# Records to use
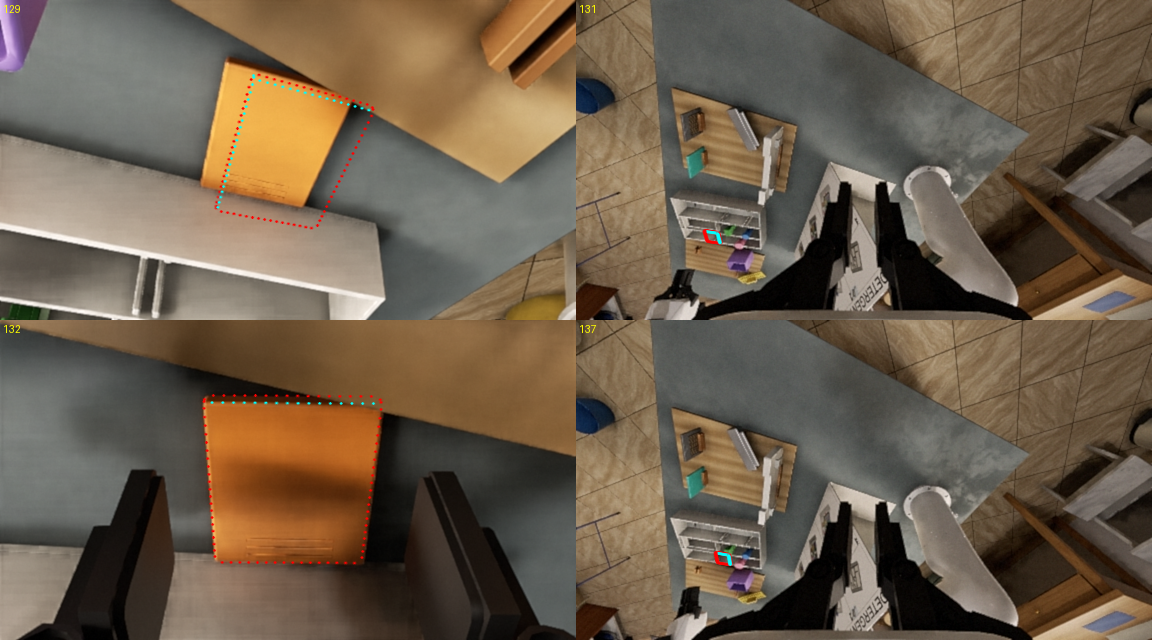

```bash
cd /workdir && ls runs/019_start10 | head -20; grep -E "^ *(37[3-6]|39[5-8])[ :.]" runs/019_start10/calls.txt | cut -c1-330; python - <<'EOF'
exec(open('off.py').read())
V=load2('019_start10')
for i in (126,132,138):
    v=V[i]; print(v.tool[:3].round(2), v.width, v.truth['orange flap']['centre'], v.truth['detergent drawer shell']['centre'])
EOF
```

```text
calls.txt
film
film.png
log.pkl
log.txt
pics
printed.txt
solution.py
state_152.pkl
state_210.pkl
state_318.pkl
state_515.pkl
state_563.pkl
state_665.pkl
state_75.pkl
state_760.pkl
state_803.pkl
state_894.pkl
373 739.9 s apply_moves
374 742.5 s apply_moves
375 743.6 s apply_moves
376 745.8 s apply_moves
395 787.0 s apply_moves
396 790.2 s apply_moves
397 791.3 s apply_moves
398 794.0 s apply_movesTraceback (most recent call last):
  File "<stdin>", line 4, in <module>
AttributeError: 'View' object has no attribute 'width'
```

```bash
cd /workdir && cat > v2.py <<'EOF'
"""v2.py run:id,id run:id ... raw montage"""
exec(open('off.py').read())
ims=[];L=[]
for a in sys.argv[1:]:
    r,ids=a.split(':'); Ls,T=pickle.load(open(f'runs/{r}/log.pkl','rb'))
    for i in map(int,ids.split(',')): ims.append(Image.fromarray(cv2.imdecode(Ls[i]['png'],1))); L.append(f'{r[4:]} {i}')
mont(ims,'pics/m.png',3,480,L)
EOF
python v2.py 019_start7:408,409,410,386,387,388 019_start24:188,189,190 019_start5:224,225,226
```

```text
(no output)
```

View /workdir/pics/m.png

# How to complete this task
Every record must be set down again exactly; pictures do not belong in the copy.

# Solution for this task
```bash
cd /workdir && ls runs/019_start10 | head -20; grep -E "^ *(37[3-6]|39[5-8])[ :.]" runs/019_start10/calls.txt | cut -c1-330; python - <<'EOF'
exec(open('off.py').read())
V=load2('019_start10')
for i in (126,132,138):
    v=V[i]; print(v.tool[:3].round(2), v.width, v.truth['orange flap']['centre'], v.truth['detergent drawer shell']['centre'])
EOF
```

```text
calls.txt
film
film.png
log.pkl
log.txt
pics
printed.txt
solution.py
state_152.pkl
state_210.pkl
state_318.pkl
state_515.pkl
state_563.pkl
state_665.pkl
state_75.pkl
state_760.pkl
state_803.pkl
state_894.pkl
373 739.9 s apply_moves
374 742.5 s apply_moves
375 743.6 s apply_moves
376 745.8 s apply_moves
395 787.0 s apply_moves
396 790.2 s apply_moves
397 791.3 s apply_moves
398 794.0 s apply_movesTraceback (most recent call last):
  File "<stdin>", line 4, in <module>
AttributeError: 'View' object has no attribute 'width'
```

```bash
cd /workdir && cat > v2.py <<'EOF'
"""v2.py run:id,id run:id ... raw montage"""
exec(open('off.py').read())
ims=[];L=[]
for a in sys.argv[1:]:
    r,ids=a.split(':'); Ls,T=pickle.load(open(f'runs/{r}/log.pkl','rb'))
    for i in map(int,ids.split(',')): ims.append(Image.fromarray(cv2.imdecode(Ls[i]['png'],1))); L.append(f'{r[4:]} {i}')
mont(ims,'pics/m.png',3,480,L)
EOF
python v2.py 019_start7:408,409,410,386,387,388 019_start24:188,189,190 019_start5:224,225,226
```

```text
(no output)
```

View /workdir/pics/m.png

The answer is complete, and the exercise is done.